Depuis le 21 juillet, le lieutenant-general Simonds travaille sur l'offensive vers l'est, quand Montgomery lui demande de planifier dans l'urgence l'opération Spring. Elle doit pouvoir être lancée au plus tôt, pour contrebalancer l'opération Cobra qui est prévue initialement pour le 20 juillet mais retardée jusqu'au 24 pour cause de mauvais temps.

Simonds prévoit l'opération en trois phases:

La prise de la ligne de front allemande May-Verrières-Tilly, avec la ligne de crête Verrières-Tilly, en première partie de la nuit ; L’ouverture du front par la prise de Fontenay-le-Marmion, Rocquancourt et Garcelles-Secqueville en deuxième partie de la nuit ; En cas de succès, idéalement au lever du jour, l'exploitation par la prise des hauteurs de Cintheaux et de l'éperon de Cramesnil.

Si l'opération aboutit à l'écroulement des forces allemandes et avec l'engagement des régiments de reconnaissance, il envisage des véhicules blindés sur la rivière du Laizon à la tombée du jour et pourquoi pas ensuite Falaise.

En préalable, le Queen's Own Cameron Highlanders of Canada doit s'assurer de Saint-André-sur-Orne et Saint-Martin-de-Fontenay pour dégager la ligne de départ des bataillons qui le suivent.

Le Calgary Highlanders doit prendre May-sur-Orne, suivi par le Black Watch avec Fontenay-le-Marmion pour objectif après s'être assuré l'ouest de la crête. Leurs actions sont appuyées par les chars du squadron B des 1st Hussars.

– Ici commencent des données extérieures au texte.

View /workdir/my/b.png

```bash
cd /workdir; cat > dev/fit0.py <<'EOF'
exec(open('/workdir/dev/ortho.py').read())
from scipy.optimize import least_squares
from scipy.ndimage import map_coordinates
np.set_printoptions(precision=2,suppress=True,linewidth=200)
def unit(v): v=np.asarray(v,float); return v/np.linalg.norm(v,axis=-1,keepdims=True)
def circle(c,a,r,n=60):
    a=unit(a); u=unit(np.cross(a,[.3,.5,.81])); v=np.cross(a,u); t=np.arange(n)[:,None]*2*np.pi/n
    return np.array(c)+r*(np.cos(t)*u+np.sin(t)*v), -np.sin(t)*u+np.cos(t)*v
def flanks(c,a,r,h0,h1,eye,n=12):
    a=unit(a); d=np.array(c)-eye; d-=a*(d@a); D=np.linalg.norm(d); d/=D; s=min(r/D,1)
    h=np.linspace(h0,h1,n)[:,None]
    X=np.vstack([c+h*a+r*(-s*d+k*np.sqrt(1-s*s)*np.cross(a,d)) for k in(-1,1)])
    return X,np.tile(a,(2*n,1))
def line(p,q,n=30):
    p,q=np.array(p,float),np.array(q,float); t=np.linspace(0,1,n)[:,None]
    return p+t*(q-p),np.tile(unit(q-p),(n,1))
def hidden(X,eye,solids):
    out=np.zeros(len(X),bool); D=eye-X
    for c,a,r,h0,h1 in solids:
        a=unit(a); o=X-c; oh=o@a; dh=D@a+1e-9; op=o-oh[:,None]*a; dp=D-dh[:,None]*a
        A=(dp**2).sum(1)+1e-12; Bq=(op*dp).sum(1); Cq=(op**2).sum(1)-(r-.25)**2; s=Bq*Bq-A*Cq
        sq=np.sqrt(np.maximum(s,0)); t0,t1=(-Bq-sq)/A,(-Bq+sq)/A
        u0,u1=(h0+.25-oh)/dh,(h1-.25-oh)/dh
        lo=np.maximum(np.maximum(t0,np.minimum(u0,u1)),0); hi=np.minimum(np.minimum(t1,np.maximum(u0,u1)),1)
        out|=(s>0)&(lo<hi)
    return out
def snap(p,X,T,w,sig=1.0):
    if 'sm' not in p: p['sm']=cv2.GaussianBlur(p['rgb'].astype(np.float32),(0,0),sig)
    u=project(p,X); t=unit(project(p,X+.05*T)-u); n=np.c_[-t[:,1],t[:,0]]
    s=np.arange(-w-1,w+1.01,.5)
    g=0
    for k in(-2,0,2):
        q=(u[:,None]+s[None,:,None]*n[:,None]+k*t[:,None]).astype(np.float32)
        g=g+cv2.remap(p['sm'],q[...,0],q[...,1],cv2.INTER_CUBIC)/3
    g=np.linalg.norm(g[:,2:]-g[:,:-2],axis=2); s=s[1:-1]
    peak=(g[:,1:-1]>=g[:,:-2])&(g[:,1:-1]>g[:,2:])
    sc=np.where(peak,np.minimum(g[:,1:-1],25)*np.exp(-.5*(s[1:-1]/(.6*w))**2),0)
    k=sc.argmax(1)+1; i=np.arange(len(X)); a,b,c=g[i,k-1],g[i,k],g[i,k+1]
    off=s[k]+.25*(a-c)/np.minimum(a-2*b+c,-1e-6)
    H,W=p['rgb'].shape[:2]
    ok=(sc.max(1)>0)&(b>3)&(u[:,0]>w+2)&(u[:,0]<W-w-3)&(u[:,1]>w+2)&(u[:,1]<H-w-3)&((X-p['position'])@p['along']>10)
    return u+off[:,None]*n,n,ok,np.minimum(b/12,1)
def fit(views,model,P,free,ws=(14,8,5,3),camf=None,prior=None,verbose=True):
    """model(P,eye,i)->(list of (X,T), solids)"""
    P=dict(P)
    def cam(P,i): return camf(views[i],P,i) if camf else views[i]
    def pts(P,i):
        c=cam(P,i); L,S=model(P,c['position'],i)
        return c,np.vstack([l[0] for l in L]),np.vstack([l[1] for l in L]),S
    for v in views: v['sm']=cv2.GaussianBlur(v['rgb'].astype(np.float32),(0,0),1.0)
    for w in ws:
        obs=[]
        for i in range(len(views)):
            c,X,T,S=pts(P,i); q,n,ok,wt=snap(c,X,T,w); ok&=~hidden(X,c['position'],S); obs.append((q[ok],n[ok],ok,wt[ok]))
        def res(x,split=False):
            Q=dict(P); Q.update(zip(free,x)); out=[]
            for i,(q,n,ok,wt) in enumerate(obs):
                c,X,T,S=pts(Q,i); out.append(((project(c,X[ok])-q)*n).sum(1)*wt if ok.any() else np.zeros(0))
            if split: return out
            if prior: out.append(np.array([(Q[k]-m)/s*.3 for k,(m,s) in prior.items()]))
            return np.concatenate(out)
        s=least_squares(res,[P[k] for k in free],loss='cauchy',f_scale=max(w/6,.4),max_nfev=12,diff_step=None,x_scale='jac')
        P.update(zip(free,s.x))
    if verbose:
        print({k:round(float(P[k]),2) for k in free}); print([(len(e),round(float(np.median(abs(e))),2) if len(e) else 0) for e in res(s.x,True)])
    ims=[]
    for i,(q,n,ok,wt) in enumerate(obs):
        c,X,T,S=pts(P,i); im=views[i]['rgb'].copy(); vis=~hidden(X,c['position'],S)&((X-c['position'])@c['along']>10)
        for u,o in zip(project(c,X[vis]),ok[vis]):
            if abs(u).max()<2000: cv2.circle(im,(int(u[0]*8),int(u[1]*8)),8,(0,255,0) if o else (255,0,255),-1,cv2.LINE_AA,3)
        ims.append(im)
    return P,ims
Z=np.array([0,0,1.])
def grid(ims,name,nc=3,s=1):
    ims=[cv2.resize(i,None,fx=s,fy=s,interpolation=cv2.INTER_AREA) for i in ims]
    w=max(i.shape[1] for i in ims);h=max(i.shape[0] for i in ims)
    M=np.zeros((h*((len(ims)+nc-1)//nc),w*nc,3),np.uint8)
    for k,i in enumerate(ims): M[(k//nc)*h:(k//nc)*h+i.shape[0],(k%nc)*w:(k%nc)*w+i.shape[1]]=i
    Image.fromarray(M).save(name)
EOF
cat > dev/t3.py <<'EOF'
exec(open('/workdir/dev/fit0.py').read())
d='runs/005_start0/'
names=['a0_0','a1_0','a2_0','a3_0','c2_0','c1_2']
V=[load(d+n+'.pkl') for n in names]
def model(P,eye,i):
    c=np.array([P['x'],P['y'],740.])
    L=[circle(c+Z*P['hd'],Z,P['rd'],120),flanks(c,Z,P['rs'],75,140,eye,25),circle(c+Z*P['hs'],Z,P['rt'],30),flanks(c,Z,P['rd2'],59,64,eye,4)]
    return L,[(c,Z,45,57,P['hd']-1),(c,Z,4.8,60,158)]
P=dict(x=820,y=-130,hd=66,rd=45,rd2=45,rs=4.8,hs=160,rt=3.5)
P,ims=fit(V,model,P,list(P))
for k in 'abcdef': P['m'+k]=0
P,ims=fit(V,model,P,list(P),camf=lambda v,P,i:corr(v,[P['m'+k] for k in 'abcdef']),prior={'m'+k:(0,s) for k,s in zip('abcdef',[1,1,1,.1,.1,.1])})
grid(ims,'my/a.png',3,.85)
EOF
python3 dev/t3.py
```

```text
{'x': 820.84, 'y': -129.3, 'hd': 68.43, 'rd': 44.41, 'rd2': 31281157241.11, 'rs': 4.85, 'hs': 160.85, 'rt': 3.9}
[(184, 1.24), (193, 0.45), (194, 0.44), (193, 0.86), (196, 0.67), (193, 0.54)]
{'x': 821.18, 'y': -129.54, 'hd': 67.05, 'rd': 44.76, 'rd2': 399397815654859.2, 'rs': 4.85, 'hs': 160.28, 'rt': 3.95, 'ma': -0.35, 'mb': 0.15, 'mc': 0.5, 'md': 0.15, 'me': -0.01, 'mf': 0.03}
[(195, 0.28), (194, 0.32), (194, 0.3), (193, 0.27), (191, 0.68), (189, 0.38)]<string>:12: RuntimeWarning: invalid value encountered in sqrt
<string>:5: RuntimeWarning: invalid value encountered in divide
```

Le Royal Hamilton Light Infantry prend en charge le village de Verrières en haut de la crête avec l'appui des chars du 1er Royal Tank regiment. Il est suivi par le Royal Regiment of Canada qui a pour objectif Rocquancourt avec l'appui des chars du squadron C des 1st Hussars.

Tilly-la-Campagne est l'objectif assigné au North Nova Scotia Highlanders avec l'appui des chars du squadron B du Fort Garry Horse. Suit le Stormont, Dundas and Glengarry Highlanders avec Garcelles-Secqueville pour objectif.


Artillerie royale au sud de Caen été 1944

Simonds mobilise également l'artillerie de campagne qui doit soutenir à heure précise l'avancée de l'infanterie et éclairer les lieux de combat au fumigène pour permettre l'intervention de l'appui aérien. Cet appui d'artillerie est confié au 3e groupe d'artillerie canadien, aux régiments de campagne des deux divisions canadiennes et au 19e régiment de campagne de l'Artillerie royale canadienne ainsi qu’au 25e régiment de campagne et au 3 e et 8 e groupe de l'Artillerie royale anglaise.

L’appui aérien doit s'attaquer à la forêt à l'est de Garcelles dès le 24 juillet à 21 h 20. Ce bombardement consiste, au moins en partie, de bombes à retardement réglées pour exploser à 6 h 30 le lendemain matin. Un nouveau bombardement doit avoir lieu le matin du 25 à 7 h 30. La Royal Air Force doit faire également de la reconnaissance armée, c'est-à-dire pilonner tout mouvement des forces ennemies, dès que la visibilité est suffisante au-dessus du champ de bataille.

Simonds prévoit le déclenchement de l'opération de nuit par des combats en milieu urbain à 3 h 30. Si la lune est couverte par un ciel nuageux, il prévoit d'éclairer les nuages bas avec des projecteurs anti-aériens pour baigner le champ de bataille dans un faux clair de lune. La préparation (entre autres le dégagement de la ligne de départ) se fait sans discrétion particulière puisque l'objectif stratégique est de fixer le maximum de chars allemands à l'est. L'opération devant avoir lieu quelles que soient les conditions météo.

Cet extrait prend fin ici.